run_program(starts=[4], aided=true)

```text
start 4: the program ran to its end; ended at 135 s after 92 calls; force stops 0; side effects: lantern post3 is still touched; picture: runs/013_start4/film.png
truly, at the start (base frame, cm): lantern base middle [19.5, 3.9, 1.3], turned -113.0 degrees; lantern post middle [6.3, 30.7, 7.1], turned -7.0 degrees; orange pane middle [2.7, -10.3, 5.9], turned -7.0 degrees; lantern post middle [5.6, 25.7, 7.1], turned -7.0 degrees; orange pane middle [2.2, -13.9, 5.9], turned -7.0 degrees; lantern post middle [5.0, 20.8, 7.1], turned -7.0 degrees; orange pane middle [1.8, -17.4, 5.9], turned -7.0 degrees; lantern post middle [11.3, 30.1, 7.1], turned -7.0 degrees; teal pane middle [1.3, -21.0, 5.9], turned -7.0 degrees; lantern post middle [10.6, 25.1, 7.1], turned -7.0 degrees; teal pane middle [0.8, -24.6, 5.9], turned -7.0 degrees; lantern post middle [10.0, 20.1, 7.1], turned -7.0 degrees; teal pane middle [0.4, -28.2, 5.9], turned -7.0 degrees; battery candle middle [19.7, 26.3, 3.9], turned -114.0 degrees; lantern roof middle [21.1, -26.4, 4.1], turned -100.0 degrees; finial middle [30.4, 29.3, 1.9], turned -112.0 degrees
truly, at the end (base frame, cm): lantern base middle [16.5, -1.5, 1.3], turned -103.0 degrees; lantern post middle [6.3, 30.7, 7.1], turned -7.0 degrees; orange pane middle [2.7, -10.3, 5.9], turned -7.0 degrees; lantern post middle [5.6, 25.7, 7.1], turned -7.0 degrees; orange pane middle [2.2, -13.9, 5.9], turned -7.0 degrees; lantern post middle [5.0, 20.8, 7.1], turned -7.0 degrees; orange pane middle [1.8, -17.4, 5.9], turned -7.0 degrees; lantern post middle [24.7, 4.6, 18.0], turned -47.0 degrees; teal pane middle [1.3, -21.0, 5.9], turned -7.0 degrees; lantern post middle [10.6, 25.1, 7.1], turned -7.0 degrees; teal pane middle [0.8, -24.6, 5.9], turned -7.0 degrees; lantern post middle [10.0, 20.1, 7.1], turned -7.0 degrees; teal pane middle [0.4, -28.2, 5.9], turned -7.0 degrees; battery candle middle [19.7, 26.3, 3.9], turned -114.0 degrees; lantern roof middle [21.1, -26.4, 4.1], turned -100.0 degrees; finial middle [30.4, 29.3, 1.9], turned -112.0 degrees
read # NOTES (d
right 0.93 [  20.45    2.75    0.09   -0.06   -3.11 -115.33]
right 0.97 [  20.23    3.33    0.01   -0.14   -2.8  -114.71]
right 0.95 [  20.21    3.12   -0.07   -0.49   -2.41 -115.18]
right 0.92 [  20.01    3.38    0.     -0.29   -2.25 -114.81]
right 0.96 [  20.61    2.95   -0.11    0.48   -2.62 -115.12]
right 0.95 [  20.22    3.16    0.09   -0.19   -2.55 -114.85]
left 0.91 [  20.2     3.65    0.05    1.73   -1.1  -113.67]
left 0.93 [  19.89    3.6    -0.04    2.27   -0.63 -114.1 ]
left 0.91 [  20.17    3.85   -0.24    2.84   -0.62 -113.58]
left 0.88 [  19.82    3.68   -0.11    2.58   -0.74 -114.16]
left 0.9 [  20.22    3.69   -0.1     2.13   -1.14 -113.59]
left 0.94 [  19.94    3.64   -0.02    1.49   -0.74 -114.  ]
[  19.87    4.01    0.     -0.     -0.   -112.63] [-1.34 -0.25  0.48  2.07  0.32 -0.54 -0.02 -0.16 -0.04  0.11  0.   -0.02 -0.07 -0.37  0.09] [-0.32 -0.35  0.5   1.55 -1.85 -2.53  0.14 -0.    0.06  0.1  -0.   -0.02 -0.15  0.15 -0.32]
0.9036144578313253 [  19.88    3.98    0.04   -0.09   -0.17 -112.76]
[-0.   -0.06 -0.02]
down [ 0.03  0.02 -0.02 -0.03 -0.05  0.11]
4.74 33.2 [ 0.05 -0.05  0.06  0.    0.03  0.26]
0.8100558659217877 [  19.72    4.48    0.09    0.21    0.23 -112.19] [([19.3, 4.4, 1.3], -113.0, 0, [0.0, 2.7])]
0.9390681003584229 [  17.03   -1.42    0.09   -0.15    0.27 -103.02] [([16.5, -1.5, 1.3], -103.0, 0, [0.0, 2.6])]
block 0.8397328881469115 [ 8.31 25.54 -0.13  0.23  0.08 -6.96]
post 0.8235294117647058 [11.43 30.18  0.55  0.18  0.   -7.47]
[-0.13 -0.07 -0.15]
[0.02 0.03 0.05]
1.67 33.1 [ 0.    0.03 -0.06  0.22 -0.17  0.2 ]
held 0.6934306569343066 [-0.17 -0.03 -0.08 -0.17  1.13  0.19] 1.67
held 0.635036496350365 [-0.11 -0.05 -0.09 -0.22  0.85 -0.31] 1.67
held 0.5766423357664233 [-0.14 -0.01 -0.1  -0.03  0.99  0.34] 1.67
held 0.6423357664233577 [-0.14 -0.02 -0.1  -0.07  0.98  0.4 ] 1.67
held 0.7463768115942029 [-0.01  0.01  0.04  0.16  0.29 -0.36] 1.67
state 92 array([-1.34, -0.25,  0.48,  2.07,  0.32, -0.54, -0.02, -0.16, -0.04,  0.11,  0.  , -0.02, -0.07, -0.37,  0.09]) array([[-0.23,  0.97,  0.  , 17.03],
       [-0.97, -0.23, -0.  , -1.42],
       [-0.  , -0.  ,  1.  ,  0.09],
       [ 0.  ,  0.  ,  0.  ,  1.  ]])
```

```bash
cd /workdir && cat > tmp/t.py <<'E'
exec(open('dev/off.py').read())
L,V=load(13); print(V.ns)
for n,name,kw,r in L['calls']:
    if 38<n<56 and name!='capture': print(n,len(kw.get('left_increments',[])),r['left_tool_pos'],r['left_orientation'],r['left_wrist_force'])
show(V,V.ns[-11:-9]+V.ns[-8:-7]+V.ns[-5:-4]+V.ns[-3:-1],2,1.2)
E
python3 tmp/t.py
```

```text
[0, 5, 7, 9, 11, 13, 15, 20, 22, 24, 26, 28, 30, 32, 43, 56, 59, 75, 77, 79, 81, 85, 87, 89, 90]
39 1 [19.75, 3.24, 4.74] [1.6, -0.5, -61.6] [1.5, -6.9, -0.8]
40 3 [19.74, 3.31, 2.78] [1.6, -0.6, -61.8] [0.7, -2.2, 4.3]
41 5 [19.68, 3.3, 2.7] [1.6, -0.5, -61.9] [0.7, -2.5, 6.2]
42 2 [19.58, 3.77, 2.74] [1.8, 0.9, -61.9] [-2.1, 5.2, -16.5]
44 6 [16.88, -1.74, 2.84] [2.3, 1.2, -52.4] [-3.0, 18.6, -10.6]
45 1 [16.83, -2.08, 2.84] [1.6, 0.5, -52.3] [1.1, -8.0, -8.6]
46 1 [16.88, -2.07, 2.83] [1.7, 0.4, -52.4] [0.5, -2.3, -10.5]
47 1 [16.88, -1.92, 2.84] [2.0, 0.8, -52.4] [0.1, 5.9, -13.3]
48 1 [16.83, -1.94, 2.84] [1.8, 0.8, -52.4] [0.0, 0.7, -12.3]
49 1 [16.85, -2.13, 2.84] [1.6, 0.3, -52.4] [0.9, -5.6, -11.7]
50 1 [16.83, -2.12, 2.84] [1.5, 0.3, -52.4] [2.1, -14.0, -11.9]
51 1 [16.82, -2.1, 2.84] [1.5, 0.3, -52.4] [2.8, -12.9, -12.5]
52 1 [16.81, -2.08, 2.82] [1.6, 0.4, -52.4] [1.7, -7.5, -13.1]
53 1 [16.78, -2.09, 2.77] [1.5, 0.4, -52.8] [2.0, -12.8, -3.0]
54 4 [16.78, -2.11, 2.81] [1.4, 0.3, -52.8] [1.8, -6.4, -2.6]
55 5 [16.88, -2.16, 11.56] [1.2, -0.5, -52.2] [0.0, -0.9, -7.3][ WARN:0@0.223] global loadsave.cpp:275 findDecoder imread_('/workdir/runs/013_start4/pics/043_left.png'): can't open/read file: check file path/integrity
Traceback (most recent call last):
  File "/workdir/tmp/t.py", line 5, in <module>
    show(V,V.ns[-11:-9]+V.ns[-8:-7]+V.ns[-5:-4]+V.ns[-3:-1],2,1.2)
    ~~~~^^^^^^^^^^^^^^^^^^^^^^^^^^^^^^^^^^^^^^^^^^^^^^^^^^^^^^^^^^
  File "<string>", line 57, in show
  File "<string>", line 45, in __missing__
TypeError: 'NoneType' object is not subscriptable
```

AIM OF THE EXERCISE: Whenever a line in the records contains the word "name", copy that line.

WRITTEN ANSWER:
for n,name,kw,r in L['calls']:
    if 38<n<56 and name!='capture': print(n,len(kw.get('left_increments',[])),r['left_tool_pos'],r['left_orientation'],r['left_wrist_force'])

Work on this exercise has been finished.